What is all this talk of aliens and government conspiracies? Is this what "The X-Files" are about? "The X-Files" concept used to be about the unusual, which included aliens, vampires, mutated animals and insects of every sort, tree spirits, children born of genetic experiments, exponents of telekinesis, ESP, and demons, the progeny of incest, and a being of pure energy, just to name a few. Our guides through the fog and chaos are two FBI agents who are opposites attracting at the edge where reason meets necessity. I loved each episode of the first four seasons. I changed my plans, delayed family reunions, made excuses to friends, turned all the lights off and fired up candles, and spent an hour each week with my kids watching Mulder and Scully battle for justice. It was a ritual we never missed, a special time for us to expand our minds and root for the truth to be exposed.

I didn't like the movie because the intimacy of the small screen was traded for the full public consumption of my local multiplex.

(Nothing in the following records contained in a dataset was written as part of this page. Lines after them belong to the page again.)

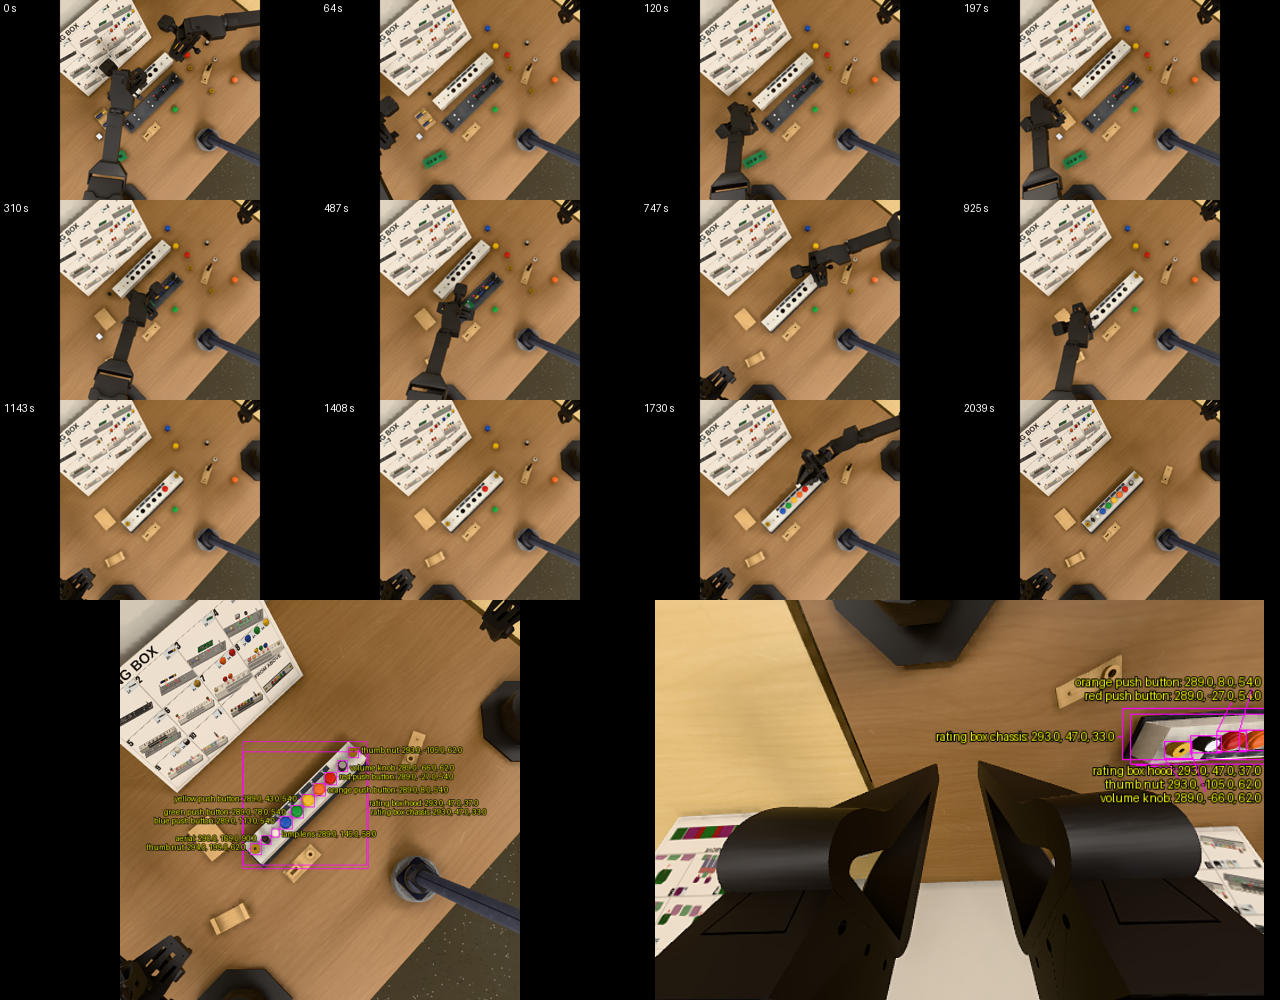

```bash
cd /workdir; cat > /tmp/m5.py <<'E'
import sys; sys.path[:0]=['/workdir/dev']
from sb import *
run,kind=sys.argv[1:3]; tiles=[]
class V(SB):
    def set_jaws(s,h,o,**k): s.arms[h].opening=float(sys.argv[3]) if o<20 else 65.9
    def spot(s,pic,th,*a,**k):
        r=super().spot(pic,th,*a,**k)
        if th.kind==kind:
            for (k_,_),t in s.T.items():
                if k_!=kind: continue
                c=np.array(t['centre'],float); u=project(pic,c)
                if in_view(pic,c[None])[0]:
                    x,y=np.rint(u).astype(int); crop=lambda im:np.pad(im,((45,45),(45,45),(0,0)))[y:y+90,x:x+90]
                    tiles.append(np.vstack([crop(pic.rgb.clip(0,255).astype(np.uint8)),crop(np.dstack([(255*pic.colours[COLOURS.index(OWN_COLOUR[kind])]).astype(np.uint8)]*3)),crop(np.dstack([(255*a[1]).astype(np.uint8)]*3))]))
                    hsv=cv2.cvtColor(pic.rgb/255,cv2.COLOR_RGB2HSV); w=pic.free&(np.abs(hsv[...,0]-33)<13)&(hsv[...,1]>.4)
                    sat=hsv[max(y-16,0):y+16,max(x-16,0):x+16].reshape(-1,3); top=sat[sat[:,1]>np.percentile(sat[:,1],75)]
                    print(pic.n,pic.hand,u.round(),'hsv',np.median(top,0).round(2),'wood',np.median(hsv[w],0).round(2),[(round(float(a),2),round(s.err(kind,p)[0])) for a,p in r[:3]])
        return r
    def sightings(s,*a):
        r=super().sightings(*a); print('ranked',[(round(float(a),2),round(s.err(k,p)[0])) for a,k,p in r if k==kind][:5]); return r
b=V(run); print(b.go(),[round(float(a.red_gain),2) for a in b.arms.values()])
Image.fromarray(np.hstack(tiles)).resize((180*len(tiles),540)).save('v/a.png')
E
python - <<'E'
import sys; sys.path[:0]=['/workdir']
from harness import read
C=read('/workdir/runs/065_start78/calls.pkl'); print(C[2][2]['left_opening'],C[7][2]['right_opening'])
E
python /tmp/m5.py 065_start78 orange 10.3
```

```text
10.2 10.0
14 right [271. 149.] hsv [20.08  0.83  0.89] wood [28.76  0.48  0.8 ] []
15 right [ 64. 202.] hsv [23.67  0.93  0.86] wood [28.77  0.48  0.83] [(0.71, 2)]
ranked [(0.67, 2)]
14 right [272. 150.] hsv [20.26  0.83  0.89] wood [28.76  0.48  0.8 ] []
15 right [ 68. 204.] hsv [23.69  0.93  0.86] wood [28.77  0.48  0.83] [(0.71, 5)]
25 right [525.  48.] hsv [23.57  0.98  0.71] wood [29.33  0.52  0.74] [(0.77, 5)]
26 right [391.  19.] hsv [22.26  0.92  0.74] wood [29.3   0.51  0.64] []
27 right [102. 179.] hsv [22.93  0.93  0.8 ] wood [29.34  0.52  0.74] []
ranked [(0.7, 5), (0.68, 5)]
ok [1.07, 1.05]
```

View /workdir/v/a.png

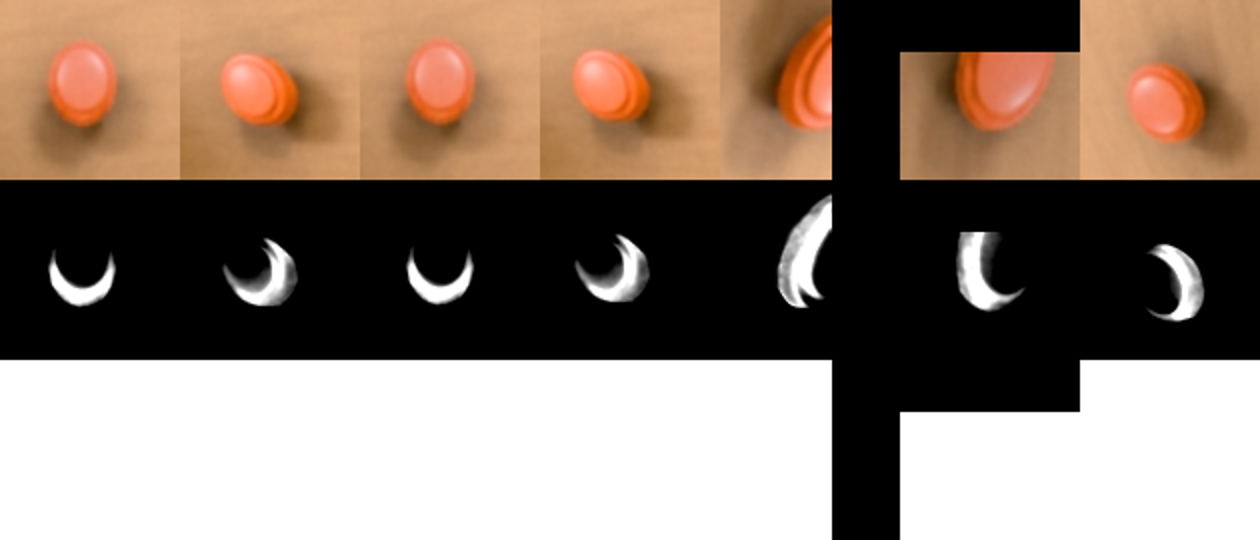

I didn't like the movie because all the answers were tossed out in one large dose that was woven into a movie that seemed prouder of its panoramic than in its roots as intelligent entertainment. I didn't like the movie because the chemistry between Mulder and Scully has slowly eroded over the last season to the point that you can count on one hand, and often half of one hand, the scenes they do together. They are obviously aware, bored, and tired of storylines that have been previously done. I mean, wasn't Scully abducted once before? Didn't Mulder trade his chance to "know the whole truth" for a vaccine to save her life once before? Maybe this movie should have been called "X-Files Deja vu" or "Been There Done That X 2." I won't even go into my opinion of the sellout of Scully's character for this movie. That could be an entire diatribe in itself.

The most astonishing thing about the decline of a television show is the reaction of its loyal followers. The small but dedicated section of the American viewing public, who want intriguing and intelligent fare and are so starved for forty-seven minutes that doesn't insult them, that they are willing to defend Chris Carter to the sour and bitter end. I don't blame them. I empathize but must stand up and point out that when something exceptional slides into the ordinary category, it's not worthy of our defense.

Expectations rarely equal experience, as proven again by the much-anticipated "X-Files" movie. I hoped it would avoid being an over-hyped shadow of the show at its best, but I was wrong. If the truth is out there, it remains as elusive as the series plot lines of the first three seasons, the ones that kept us wondering, kept us scared, kept us tuning in week after week. "The X- Files" movie came to expose a conspiracy, answer long overdue questions, and make an introduction to a new segment of viewers. What it did was come across as poorly written, convoluted, and pretentious.